A white-rose florist arrangement with a published flower and greenery list. Roses are a lower-risk starting flower, but this product is not marketed as pet-safe; confirm foliage species and request no unapproved substitutions.

Pros

  • Rose-focused design with a clearer published stem list
  • Arrives arranged in a vase through a local florist
  • Good fit when a classic white arrangement is appropriate

Check

  • Not labeled pet-safe; greenery and florist substitutions must be confirmed separately
View Joy Of Roses on Teleflora →

Pet-Friendly Flower Delivery Checklist

1. Remove True Lilies and Daylilies for Cat Homes

If the recipient has cats, do not send arrangements that include true lilies or daylilies. The FDA warns that all parts of these plants can be dangerous to cats, including petals, leaves, pollen, and vase water. Because substitutions can introduce a risky stem, write "no lilies or daylilies" clearly in the order notes.

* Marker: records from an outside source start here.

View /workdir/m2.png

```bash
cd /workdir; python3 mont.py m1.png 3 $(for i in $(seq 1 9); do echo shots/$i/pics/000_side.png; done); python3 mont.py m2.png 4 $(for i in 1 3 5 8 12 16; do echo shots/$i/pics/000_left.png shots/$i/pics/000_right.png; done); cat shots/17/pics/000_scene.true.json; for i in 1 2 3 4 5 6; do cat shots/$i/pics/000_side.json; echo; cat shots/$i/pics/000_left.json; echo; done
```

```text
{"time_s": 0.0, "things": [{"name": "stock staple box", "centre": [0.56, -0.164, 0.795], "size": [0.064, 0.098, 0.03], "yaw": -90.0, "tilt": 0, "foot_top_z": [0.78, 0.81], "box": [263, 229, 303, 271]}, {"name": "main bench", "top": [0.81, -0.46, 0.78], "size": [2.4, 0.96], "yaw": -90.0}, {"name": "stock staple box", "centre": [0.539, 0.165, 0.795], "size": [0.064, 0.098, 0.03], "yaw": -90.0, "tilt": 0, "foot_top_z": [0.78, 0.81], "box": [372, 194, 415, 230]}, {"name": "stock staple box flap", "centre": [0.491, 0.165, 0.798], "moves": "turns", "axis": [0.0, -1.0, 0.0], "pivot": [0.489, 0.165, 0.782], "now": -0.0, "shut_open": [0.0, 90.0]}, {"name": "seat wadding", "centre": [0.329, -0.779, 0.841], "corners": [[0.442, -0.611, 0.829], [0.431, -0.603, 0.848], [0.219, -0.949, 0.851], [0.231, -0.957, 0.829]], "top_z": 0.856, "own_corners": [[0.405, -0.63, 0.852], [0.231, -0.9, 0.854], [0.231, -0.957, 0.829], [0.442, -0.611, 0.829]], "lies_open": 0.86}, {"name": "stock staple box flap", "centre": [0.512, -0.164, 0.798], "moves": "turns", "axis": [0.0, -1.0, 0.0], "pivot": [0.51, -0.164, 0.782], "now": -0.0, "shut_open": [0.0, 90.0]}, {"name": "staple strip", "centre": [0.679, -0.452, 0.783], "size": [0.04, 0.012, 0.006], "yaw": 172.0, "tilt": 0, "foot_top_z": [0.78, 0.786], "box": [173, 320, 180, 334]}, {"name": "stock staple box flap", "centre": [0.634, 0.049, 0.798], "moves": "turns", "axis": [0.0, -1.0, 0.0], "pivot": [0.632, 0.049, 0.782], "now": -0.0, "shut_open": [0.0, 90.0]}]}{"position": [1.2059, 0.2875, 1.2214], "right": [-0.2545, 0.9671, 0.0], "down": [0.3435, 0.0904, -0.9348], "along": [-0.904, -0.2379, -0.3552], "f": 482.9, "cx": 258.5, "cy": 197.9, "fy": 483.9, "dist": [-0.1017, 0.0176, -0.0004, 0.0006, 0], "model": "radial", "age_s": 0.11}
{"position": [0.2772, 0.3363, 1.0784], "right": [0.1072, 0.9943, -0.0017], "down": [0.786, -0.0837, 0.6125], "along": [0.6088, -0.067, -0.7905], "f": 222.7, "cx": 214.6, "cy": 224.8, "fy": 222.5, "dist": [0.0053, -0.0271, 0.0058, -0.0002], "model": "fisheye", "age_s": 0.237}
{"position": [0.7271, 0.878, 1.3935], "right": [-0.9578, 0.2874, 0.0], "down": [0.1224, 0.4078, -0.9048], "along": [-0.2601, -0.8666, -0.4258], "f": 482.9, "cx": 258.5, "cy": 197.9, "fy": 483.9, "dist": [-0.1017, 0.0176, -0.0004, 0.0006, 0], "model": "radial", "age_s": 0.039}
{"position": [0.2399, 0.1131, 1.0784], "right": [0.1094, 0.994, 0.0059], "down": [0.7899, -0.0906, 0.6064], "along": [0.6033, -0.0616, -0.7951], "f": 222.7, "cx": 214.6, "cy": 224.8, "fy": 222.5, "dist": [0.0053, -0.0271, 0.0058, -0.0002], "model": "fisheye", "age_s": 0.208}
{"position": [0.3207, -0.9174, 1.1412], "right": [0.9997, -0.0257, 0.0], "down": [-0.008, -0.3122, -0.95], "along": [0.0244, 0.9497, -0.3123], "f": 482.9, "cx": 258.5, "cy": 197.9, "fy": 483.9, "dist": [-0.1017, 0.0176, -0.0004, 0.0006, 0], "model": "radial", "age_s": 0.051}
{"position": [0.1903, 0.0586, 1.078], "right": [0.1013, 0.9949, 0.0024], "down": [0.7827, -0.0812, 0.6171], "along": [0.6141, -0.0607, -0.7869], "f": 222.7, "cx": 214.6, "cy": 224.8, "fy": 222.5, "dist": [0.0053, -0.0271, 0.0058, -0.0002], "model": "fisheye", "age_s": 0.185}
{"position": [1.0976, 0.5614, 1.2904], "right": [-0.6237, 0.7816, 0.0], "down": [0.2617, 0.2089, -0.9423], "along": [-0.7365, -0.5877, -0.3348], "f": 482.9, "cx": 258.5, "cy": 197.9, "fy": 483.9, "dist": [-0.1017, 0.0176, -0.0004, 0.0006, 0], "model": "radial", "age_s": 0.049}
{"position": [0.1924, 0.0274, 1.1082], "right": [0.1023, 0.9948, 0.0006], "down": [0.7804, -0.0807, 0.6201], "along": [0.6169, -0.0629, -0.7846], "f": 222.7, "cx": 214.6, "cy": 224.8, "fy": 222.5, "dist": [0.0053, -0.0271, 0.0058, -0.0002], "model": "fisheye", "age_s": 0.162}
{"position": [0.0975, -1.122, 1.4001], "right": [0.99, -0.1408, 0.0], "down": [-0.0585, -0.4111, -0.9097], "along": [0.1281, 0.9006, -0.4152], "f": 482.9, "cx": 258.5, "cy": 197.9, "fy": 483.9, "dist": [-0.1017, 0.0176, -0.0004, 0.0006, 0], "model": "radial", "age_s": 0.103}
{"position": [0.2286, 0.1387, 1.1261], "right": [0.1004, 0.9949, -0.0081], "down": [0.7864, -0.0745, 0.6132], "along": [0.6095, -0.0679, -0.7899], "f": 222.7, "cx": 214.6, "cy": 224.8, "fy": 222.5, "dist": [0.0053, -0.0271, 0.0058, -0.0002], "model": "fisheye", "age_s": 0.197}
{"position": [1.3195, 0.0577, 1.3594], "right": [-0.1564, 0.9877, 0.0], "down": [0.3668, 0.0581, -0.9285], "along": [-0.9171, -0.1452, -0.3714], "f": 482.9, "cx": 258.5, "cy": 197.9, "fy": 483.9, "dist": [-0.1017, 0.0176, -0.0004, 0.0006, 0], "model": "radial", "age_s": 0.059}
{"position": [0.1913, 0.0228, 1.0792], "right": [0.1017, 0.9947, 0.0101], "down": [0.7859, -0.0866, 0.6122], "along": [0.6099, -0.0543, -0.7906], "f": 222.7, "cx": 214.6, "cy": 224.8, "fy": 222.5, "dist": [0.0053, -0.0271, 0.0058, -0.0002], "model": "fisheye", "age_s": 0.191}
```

2. Prefer Simple, Identifiable Stem Lists

Pet-friendly ordering is easier when the product page names the main flower and filler plants. Roses, Phalaenopsis orchids, and sunflowers each have ASPCA non-toxic listings for cats and dogs, but exact species, foliage, and add-ons still matter.

3. Treat Greenery as a Separate Safety Check

A bouquet can start with a lower-risk flower and still include foliage or filler that has not been verified. Before sending to a home with pets, ask the merchant or florist to identify every greenery item and decline any substitute that has not been approved.

4. Write Clear Checkout Notes

Use direct notes such as: "Recipient has cats and dogs. Please avoid true lilies, daylilies, unidentified greenery, and unapproved substitutions. If any listed stem is unavailable, contact me before replacing it." This does not guarantee compliance, but it gives the florist a specific constraint.

5. Plan the Arrival, Not Just the Purchase

Tell the recipient that the bouquet is pet-aware but should still be placed out of reach. Keep fallen petals, plastic packaging, ribbons, and vase water away from pets. If the pet chews the bouquet or drinks vase water, the recipient should contact a veterinarian or animal poison control service promptly.

Fast Checkout Template

Choose a simple product, confirm every listed stem, add pet-specific substitution notes, and send the recipient the product link so they know what should arrive.

Before You Order, At Checkout, On Arrival

  • Before you order: identify cats, dogs, or other pets in the home; avoid true lilies for cat households; choose products with named flowers and named foliage.
  • At checkout: add explicit no-lily and no-unapproved-substitution notes; keep a copy of the product page and order confirmation.
  • On arrival: compare the bouquet with the expected stem list, remove packaging, keep vase water inaccessible, and place the arrangement where pets cannot reach it.